We’ve discussed how many of our traditional assumptions have held back a large number of our schooling choices in previous posts, and in many ways math education seems a star performer, which carries more myths than just about any other subject.

Let’s start by looking more closely at the assumptions people make around who can learn math. The long held myth that some students were born with a ‘math brain’ has always been an excuse for those who had difficulty understanding the way math was traditionally taught, when in reality recent brain research suggests that there’s no such thing as a ‘math brain’ any more than say a ‘history brain’.

Papert puts it another way…

“While it’s true that most people in math class don’t learn much math, most kids in French class don’t learn much French. But, we don’t say that they are not “French-ly minded.” We don’t say that they don’t have a head for French because we know that if they grew-up in France, they would learn French

.…(what if they were)  learning math by living in mathland — a place that is to mathematics as France is to French. And the success of students… in these environments shows that just as all children — and not only those who “have a head for French” — learn French if they live to France, so, too, all children learn mathematics if they meet it in a context that is more alive than the ordinary curriculum.”

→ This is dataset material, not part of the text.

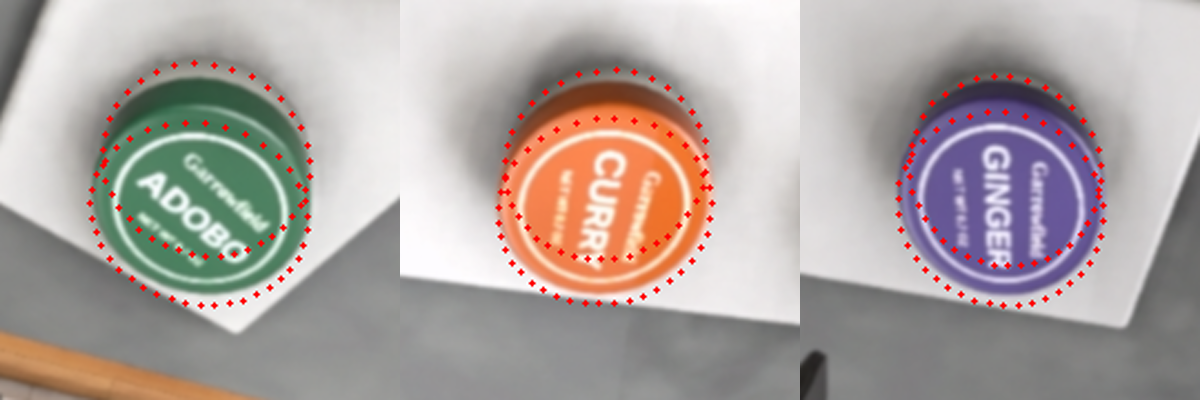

Next I feel we could benefit by also looking more critically at the way math is currently taught in our schools. Contrary to popular mythology and much classroom practice, mathematical competence is not about rote memorization or simple recall of formulae; rather it is about computational thinking and being able to understand patterns in numbers in ways that allow students to think mathematically. While it might be reasonable to characterize mathematics as being ‘content heavy’, that should never override the pedagogical focus that should always be the top priority in the development of quality math teachers. Sadly, too often it does.

In many countries, including Australia and the US, there are simply far too many elementary/primary teachers who have limited math competence, and additionally their secondary/high school colleague’s strength in the subject is too often limited to subject knowledge, rather than how it is best taught.  It must be one of the great contradictions of schooling today that a subject such as math can at times be taught so randomly, when there is now such a large body of evidence around the science and art of teaching and learning math. Any current or former student’s experiences will confirm that the variability in math teaching quality is simply unacceptable, and our colleague Gary Stager’s anecdote of his own maths education is unfortunately not atypical.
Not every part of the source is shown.